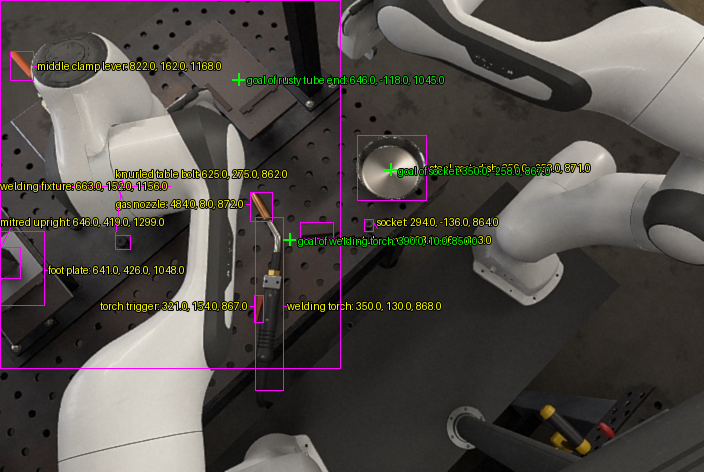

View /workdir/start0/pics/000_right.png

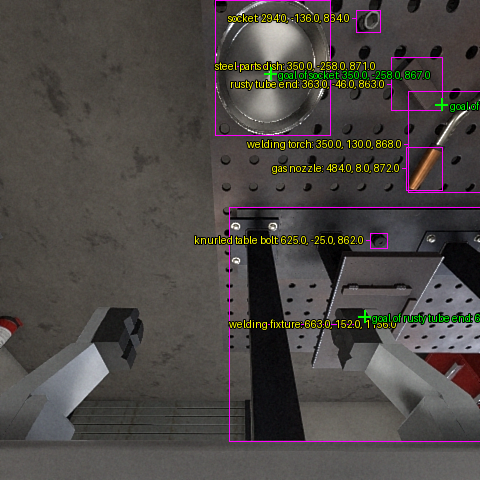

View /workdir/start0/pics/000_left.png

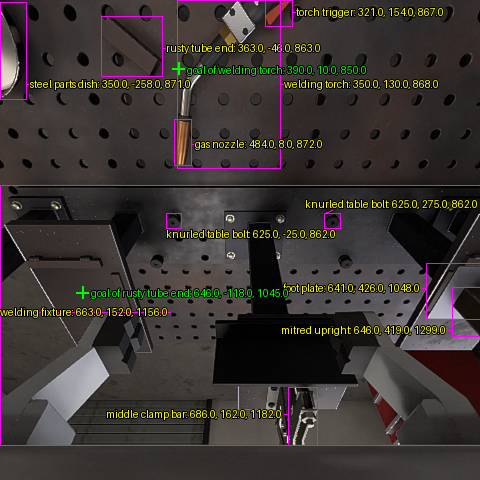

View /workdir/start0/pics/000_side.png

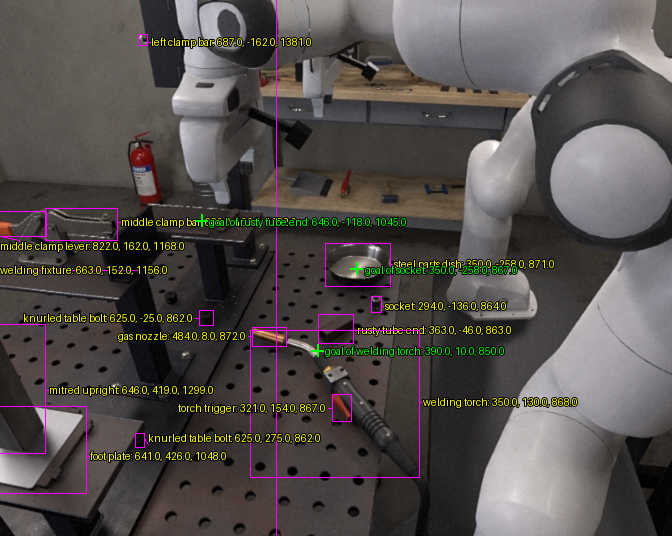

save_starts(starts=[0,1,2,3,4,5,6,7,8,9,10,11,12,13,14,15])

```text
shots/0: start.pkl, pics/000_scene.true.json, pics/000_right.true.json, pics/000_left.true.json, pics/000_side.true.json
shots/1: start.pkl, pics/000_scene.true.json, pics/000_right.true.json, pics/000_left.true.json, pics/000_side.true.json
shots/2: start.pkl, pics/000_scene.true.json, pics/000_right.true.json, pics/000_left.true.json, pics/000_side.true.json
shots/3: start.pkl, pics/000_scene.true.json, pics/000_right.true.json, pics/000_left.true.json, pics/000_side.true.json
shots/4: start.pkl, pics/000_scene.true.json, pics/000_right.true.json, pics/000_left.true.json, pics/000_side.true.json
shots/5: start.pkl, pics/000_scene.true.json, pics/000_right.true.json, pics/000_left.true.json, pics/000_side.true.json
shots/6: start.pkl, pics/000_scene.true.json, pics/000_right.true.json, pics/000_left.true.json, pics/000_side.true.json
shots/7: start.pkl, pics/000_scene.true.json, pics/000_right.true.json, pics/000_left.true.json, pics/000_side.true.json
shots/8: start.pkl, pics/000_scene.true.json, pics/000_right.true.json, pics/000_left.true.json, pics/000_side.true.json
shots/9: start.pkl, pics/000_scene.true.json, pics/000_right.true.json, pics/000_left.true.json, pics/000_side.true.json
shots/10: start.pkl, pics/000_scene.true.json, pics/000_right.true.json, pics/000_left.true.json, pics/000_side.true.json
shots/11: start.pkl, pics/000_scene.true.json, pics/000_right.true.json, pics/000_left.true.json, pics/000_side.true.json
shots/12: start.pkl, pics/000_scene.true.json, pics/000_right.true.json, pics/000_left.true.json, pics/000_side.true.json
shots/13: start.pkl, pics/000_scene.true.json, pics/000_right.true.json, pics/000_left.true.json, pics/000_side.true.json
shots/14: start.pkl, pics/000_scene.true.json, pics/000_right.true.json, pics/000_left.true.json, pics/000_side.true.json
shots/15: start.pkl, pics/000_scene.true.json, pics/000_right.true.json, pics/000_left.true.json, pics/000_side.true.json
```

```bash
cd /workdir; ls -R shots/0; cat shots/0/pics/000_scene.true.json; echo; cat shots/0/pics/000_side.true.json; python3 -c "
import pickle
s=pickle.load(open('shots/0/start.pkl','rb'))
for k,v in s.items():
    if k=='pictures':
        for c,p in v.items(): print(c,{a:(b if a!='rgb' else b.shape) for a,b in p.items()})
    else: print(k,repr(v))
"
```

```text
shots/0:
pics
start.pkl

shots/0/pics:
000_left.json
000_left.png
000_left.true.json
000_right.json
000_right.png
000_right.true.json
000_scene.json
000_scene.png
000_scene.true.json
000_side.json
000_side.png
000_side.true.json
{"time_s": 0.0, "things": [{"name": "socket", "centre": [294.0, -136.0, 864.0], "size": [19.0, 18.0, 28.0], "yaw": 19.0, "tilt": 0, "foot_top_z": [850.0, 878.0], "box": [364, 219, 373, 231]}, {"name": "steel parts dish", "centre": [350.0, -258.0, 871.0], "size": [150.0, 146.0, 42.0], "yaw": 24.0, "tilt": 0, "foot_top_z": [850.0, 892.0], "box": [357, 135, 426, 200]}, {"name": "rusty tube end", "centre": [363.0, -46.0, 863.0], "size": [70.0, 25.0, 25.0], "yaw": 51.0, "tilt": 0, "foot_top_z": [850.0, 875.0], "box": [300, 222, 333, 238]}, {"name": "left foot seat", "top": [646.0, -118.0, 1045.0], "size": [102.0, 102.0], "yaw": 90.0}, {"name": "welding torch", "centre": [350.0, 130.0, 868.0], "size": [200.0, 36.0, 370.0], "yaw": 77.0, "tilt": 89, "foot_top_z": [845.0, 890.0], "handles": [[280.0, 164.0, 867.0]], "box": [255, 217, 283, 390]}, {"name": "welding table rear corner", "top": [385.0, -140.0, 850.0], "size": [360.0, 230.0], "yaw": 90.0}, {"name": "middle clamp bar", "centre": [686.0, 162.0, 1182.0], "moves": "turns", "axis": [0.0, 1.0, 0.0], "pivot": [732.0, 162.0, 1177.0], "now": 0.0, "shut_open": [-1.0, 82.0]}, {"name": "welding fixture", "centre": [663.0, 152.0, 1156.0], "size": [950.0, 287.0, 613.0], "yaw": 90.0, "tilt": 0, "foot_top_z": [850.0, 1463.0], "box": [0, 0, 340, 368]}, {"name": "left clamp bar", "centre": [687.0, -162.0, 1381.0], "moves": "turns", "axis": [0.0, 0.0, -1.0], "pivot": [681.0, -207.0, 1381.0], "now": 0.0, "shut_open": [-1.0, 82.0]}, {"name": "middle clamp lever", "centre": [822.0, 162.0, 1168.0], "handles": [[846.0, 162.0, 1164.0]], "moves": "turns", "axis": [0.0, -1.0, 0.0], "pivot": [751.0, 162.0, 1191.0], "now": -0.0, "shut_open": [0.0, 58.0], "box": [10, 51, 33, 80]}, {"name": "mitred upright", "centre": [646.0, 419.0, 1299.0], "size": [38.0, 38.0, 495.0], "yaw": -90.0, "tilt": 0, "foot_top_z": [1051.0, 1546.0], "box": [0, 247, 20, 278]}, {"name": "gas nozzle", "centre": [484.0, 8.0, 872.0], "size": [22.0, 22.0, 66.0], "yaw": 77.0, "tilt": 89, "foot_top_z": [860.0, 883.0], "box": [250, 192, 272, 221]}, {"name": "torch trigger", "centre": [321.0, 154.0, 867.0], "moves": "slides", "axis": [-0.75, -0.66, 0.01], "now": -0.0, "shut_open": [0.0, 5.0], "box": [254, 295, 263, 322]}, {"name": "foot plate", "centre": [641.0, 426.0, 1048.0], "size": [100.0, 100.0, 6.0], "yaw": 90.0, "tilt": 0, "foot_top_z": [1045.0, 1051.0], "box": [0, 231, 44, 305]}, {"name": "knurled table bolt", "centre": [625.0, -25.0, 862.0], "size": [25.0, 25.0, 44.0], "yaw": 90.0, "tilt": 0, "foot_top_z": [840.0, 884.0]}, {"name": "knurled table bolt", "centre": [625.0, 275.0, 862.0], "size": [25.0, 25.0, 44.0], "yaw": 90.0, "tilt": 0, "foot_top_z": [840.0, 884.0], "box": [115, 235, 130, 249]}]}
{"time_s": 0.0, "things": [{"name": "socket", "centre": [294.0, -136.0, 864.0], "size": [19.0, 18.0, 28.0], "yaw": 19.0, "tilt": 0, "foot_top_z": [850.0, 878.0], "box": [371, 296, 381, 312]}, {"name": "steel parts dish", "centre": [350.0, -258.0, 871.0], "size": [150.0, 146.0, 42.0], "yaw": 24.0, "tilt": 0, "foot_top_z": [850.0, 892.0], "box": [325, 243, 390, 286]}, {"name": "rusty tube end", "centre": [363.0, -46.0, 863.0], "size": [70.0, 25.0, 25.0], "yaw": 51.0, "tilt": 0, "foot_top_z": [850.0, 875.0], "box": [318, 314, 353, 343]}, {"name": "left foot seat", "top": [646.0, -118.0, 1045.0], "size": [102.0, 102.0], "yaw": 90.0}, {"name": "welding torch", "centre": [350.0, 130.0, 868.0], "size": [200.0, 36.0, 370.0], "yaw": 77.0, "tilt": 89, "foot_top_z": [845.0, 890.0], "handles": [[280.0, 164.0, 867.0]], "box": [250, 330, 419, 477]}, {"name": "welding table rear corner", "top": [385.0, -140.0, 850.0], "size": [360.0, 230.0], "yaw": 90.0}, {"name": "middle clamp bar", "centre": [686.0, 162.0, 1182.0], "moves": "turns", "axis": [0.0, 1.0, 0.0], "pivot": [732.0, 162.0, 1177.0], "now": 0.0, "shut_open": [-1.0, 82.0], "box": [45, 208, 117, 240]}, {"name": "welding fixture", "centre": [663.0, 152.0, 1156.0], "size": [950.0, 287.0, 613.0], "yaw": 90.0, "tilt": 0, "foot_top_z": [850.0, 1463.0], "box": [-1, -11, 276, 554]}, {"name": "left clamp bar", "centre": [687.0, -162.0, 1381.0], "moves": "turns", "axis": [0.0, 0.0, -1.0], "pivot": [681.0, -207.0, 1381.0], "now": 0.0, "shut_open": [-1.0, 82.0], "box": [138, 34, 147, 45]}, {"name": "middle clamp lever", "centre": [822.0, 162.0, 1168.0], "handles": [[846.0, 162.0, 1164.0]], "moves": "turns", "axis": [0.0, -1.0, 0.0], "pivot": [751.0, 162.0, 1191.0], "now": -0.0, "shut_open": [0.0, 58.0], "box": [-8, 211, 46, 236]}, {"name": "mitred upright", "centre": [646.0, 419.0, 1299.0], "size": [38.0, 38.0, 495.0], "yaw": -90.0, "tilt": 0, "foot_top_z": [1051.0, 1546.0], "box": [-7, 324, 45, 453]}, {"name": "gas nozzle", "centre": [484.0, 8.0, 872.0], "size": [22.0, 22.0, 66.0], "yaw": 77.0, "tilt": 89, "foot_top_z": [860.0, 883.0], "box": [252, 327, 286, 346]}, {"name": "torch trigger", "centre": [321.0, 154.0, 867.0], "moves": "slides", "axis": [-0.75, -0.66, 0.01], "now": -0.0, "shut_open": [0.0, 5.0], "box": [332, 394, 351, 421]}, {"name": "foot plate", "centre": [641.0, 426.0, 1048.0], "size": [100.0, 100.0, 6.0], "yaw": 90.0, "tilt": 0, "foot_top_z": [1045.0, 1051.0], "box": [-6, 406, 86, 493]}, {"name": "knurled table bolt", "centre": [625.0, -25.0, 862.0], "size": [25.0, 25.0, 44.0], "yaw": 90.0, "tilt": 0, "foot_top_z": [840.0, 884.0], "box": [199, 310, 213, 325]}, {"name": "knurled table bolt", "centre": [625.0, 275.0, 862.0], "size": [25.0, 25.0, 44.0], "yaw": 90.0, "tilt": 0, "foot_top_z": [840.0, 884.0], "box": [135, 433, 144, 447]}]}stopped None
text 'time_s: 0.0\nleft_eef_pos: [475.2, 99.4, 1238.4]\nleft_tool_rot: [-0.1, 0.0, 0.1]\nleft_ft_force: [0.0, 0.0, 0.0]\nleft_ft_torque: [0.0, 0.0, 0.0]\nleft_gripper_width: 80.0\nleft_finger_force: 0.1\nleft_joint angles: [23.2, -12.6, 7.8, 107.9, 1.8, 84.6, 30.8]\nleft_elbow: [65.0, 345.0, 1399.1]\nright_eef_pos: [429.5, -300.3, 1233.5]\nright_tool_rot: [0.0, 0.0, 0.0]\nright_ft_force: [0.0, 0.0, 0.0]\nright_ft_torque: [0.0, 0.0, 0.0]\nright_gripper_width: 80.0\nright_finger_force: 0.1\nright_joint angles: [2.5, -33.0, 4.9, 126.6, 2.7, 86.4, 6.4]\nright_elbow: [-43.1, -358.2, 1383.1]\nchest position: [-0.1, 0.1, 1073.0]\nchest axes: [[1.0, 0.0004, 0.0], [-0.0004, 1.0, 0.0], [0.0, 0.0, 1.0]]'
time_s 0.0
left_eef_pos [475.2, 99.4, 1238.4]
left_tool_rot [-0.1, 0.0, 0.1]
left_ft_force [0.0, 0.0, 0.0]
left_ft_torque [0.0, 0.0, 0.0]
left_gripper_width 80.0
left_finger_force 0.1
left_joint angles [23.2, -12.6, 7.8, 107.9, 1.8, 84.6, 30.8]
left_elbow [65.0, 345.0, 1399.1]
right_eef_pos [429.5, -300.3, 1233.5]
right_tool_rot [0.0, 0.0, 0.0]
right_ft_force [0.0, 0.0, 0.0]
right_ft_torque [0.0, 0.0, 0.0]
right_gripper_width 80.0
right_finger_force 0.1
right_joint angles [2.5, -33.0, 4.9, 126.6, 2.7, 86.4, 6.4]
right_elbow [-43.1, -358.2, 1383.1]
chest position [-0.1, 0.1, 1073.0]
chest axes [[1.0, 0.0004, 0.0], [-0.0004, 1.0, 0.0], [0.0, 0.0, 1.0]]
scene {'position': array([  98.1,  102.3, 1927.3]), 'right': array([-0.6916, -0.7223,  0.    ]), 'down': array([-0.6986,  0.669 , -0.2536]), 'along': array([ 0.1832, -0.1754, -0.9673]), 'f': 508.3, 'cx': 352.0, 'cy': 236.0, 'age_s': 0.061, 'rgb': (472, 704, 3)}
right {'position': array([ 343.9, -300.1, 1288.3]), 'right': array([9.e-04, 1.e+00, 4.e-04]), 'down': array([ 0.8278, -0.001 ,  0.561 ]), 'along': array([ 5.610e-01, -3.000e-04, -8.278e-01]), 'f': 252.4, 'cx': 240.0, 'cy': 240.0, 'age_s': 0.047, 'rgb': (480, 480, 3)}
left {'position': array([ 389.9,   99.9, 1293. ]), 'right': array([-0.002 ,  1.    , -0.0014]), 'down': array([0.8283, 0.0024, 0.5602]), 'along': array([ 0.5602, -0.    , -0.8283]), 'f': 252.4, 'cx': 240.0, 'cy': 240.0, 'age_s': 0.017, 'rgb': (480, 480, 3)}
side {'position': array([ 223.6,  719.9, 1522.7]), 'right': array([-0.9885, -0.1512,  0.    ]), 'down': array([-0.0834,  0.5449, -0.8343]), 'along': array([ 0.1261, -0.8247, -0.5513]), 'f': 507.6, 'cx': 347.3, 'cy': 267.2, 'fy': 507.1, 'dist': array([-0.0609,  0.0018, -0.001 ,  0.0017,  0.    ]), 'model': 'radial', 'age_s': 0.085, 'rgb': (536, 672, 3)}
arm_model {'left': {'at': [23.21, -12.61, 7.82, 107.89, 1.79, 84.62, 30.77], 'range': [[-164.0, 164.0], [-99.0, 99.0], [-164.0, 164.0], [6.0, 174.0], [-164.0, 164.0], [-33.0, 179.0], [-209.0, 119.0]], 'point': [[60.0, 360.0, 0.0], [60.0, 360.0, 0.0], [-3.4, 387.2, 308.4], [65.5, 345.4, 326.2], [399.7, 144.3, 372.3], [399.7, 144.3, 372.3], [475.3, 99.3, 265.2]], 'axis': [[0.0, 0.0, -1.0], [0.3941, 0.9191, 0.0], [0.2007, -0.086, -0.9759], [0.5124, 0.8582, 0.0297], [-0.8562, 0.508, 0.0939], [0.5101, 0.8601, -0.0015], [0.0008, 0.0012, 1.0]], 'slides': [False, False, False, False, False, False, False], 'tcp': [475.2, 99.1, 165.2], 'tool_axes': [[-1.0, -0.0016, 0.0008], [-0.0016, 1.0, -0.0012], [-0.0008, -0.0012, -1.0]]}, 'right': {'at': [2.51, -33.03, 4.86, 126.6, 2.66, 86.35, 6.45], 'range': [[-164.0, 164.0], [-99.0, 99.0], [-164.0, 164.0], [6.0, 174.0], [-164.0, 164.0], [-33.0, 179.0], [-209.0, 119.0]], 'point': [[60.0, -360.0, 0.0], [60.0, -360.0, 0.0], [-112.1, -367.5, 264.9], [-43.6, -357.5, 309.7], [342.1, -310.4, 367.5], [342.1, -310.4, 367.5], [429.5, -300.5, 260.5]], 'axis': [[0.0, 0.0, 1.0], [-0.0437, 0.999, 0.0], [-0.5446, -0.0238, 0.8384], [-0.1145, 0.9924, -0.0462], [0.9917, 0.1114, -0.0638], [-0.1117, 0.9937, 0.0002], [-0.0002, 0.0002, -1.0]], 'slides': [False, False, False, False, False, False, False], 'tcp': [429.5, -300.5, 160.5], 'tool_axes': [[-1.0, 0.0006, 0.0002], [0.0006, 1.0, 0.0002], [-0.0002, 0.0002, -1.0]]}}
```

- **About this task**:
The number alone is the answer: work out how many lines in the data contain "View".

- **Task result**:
3